Okay, so I invented a way to transform an arbitrary directed graph with d vertices into a simple graph with O(d²)O(d) vertices that has at least the same light game period. Also I found a very simple infinite class of simple graphs with light game period Ω(2^d/10) Ω(2^d/3) Ω(2^d/2), together with starting configurations that produce this period. Your professor might want to know about this.

E: Wait no I found a mistake. Brb

E2: Fixed my mistake and made the construction even better. Improved the constructed simple graph to size O(d) now!

[TheBiggerFish]

...Guys?  What on earth is this?

[MagmaMcFry]

This is the subtle science and exact art of mathematics. As there is little foolish calculator-waving here, many of you will hardly believe this isn't magic.

[MagmaMcFry]

Earlier on, I proved that the highest order of any cycle induced by a directed graph grows exponentially in the size of the graph.
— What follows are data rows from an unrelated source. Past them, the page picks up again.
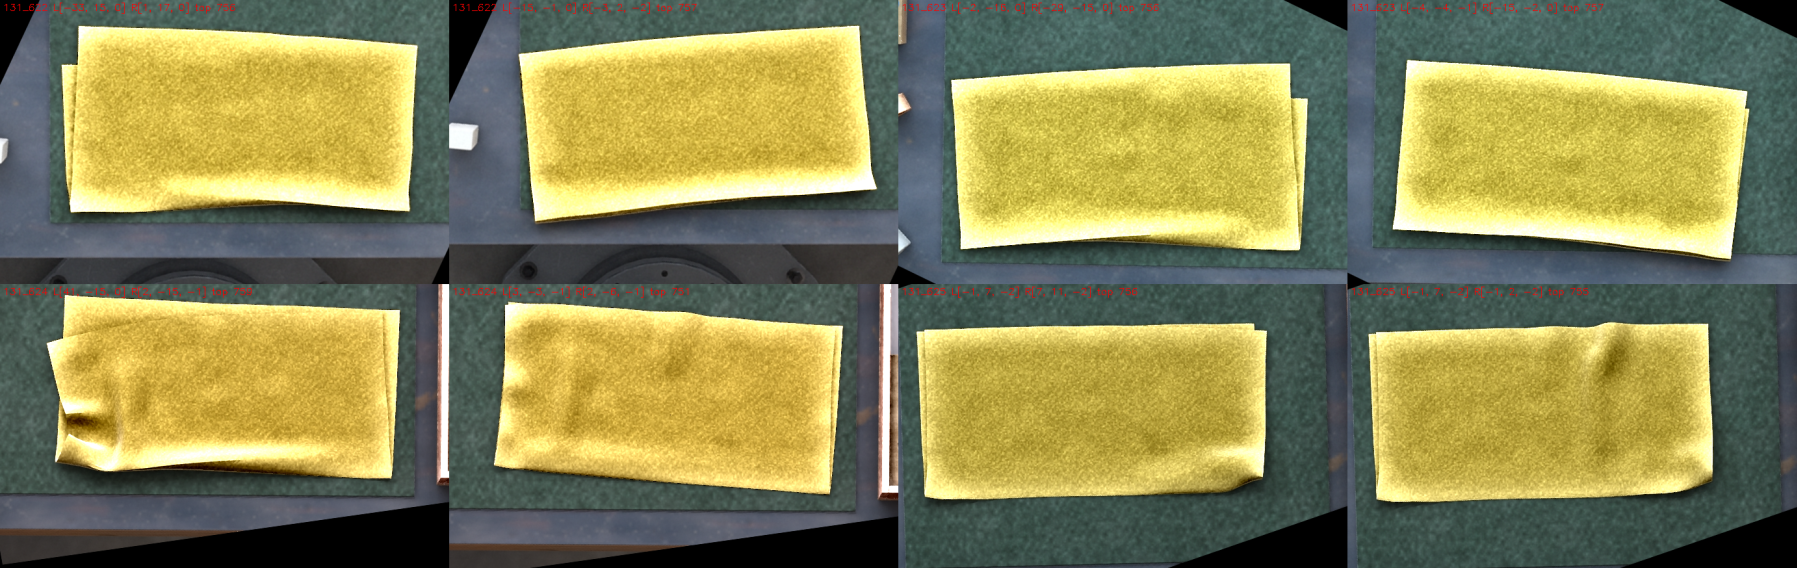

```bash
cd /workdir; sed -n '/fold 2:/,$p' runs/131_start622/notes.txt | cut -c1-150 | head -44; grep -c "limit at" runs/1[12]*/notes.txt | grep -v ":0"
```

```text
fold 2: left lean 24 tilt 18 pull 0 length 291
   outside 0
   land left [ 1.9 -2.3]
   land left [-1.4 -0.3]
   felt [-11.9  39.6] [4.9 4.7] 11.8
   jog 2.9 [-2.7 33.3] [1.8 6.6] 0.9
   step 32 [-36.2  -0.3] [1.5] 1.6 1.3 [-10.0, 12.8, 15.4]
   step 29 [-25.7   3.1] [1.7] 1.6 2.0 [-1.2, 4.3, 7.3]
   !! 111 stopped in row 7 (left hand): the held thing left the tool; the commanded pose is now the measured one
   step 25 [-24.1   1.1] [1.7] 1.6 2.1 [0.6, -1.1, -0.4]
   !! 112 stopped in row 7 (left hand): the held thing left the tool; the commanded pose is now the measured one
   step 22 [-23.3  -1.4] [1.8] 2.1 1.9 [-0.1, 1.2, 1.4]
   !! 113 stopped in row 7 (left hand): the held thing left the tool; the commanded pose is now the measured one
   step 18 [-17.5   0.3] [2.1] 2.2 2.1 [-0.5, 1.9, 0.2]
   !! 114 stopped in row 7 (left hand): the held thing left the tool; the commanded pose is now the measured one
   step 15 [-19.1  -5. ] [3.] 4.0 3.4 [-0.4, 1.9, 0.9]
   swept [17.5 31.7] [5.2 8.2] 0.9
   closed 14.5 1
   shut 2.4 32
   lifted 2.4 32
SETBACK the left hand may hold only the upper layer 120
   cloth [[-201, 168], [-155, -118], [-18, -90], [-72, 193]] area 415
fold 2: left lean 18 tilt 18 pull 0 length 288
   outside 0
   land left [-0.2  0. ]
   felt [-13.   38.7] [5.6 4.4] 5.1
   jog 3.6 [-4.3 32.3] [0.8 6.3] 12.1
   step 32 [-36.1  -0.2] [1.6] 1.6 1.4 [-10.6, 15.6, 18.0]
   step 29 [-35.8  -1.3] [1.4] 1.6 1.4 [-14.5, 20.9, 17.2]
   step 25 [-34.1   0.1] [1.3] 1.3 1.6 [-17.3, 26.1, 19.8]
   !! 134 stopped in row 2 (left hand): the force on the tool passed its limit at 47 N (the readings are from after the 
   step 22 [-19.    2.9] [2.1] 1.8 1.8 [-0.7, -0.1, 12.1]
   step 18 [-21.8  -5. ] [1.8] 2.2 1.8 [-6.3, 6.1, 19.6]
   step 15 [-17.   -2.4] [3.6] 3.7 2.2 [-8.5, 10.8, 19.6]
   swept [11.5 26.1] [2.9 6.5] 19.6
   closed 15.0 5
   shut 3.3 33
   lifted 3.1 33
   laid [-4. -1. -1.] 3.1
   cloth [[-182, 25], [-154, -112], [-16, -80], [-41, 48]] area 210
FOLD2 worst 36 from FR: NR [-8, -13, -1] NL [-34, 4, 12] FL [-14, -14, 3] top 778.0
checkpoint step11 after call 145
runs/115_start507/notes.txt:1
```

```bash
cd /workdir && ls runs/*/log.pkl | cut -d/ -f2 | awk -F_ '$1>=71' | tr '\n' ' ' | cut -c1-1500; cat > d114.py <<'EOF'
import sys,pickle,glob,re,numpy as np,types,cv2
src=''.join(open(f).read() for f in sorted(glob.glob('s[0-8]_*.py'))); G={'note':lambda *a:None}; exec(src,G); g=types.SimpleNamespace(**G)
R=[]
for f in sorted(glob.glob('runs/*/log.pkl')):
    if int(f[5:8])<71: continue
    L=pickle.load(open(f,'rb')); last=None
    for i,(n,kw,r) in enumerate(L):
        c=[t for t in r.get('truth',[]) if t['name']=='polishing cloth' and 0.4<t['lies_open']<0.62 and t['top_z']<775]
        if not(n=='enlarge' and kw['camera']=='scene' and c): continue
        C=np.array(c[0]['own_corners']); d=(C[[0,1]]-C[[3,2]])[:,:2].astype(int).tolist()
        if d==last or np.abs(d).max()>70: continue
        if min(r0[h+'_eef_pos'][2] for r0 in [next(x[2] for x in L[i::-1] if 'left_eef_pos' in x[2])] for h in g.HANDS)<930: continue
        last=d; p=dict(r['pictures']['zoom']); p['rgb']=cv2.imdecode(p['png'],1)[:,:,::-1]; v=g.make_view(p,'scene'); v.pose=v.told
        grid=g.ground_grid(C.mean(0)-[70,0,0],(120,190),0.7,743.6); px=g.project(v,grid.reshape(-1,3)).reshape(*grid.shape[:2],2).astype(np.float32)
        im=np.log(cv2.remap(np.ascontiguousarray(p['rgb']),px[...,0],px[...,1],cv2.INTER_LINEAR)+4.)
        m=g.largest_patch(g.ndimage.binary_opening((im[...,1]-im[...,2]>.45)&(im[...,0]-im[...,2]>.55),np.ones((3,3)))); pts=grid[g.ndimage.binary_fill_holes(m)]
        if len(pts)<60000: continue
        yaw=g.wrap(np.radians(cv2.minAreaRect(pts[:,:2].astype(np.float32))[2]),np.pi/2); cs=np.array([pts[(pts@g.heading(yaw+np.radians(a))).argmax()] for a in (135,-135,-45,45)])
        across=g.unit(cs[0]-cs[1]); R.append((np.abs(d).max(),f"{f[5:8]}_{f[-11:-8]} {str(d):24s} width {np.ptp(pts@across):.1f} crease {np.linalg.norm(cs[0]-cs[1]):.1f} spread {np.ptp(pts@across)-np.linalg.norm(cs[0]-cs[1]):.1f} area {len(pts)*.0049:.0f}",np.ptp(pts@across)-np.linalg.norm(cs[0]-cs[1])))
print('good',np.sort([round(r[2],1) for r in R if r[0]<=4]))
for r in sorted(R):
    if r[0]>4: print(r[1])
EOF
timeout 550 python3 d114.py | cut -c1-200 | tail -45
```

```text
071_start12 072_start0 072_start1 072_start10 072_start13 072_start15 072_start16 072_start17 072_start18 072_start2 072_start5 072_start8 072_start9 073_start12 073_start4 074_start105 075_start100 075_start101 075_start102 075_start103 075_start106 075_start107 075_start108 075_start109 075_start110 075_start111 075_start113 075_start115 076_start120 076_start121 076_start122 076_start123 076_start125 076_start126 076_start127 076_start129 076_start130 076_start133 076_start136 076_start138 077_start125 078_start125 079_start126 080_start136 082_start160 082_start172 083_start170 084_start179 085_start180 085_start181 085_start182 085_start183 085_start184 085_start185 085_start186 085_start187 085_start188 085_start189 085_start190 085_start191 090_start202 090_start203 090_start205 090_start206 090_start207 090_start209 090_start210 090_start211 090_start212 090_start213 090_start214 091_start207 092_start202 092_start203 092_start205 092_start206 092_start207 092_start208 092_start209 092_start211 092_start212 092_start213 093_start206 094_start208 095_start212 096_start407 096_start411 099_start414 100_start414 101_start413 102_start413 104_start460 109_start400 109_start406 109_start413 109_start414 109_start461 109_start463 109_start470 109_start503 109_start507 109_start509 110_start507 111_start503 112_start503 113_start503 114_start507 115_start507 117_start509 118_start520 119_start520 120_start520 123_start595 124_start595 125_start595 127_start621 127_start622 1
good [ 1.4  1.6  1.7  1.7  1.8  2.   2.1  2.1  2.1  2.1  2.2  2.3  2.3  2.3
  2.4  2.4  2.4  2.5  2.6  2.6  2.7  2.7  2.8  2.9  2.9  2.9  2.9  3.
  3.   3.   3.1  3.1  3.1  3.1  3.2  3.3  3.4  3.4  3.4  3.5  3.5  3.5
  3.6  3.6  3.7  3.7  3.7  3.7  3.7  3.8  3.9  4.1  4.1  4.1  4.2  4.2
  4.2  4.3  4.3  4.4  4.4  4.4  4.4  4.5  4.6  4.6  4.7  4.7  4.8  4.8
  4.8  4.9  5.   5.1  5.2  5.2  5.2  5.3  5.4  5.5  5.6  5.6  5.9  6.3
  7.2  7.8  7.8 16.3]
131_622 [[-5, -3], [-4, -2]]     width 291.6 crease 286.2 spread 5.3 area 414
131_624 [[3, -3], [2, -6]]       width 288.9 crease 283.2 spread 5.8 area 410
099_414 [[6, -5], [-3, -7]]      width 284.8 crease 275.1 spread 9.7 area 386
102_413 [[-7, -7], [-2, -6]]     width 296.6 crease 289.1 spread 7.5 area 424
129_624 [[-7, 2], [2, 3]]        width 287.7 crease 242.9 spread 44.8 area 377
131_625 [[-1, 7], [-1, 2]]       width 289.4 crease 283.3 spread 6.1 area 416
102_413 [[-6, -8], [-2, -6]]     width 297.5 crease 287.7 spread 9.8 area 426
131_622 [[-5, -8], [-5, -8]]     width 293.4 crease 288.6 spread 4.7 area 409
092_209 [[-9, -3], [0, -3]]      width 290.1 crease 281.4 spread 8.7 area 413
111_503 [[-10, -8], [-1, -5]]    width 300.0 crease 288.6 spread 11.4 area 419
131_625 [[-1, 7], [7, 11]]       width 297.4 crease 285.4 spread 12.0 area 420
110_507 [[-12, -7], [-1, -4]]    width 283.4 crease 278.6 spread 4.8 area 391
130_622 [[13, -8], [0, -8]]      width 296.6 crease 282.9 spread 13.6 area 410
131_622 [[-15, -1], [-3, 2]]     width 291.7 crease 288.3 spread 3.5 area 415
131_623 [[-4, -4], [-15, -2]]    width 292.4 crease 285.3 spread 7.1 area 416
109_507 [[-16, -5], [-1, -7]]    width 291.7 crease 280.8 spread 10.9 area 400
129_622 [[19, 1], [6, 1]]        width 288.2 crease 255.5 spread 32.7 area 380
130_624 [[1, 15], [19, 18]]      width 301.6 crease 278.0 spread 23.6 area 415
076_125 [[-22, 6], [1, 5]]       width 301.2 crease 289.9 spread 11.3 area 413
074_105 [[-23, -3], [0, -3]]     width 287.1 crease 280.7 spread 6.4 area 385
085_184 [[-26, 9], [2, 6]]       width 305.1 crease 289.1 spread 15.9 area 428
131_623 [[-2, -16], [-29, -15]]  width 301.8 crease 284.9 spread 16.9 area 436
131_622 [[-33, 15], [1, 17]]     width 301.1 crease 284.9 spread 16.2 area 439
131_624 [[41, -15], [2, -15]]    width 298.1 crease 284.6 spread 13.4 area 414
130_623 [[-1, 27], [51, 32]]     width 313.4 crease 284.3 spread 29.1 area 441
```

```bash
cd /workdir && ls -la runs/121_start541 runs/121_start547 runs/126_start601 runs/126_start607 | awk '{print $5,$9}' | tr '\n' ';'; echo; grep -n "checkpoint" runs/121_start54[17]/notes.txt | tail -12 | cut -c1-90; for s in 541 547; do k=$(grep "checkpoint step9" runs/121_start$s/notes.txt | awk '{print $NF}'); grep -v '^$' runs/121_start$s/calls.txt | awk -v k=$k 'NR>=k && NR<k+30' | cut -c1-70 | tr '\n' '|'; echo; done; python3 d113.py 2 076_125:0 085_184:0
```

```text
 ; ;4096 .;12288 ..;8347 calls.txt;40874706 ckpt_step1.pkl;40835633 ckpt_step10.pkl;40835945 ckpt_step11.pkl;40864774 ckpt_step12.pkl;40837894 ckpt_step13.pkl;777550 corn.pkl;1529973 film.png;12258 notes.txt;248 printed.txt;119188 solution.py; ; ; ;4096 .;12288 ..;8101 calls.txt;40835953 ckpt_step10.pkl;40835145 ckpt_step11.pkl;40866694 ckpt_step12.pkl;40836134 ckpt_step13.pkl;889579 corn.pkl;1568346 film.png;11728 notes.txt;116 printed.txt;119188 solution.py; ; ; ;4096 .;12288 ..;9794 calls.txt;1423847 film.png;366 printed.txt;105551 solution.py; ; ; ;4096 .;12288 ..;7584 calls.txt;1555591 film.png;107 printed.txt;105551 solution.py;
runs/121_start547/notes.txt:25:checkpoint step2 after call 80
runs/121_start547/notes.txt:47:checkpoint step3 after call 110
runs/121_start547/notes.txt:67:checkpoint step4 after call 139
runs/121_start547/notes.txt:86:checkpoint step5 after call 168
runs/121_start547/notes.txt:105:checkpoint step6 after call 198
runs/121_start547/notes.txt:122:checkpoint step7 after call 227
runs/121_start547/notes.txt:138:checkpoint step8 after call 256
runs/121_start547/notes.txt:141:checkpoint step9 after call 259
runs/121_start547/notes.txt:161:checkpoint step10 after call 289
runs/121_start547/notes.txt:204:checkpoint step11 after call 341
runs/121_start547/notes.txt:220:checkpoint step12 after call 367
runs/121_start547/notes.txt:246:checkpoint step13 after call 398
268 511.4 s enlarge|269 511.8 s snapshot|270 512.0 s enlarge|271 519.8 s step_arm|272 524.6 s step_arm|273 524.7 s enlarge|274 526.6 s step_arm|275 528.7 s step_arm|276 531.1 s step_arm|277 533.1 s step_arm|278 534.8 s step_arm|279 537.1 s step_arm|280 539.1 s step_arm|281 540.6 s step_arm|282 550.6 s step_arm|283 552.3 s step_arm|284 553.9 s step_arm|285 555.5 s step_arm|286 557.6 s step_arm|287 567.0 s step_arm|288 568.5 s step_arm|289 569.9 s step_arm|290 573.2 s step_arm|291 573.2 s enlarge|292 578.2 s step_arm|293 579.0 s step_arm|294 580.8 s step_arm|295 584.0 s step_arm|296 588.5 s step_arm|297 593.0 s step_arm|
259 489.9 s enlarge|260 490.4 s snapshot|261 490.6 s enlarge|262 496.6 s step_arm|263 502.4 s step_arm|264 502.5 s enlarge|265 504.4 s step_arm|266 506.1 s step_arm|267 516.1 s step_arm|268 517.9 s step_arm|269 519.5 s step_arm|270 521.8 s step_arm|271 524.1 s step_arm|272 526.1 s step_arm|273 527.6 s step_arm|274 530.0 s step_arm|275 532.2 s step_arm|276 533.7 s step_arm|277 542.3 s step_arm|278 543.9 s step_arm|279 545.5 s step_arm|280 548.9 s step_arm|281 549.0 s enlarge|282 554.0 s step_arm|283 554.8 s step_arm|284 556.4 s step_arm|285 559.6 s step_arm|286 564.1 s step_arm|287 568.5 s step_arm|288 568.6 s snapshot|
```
Now I found a method to convert any directed graph into a simple graph of proportional size that preserves the directed graph's loop structure, which means that the highest order of any cycle induced by simple graphs also grows exponentially in the size of the graph.

In other words, for any matrix A in F₂^d×d I've found a matrix B in F₂^O(d)×O(d) with B* = B and 1B = 0 and a mapping f : F₂^d -> F₂^O(d) such that for each x in F₂^d the eventual period of Bⁿf(x) is equal to the eventual period of Aⁿx.

[TheBiggerFish]

Are you, like, professional mathematicians or something?

[Helgoland]

There's quite a few of us here actually. So far I haven't met another topologist though :/


For future reference: Is anyone here good with Category Theory and/or Set Theory?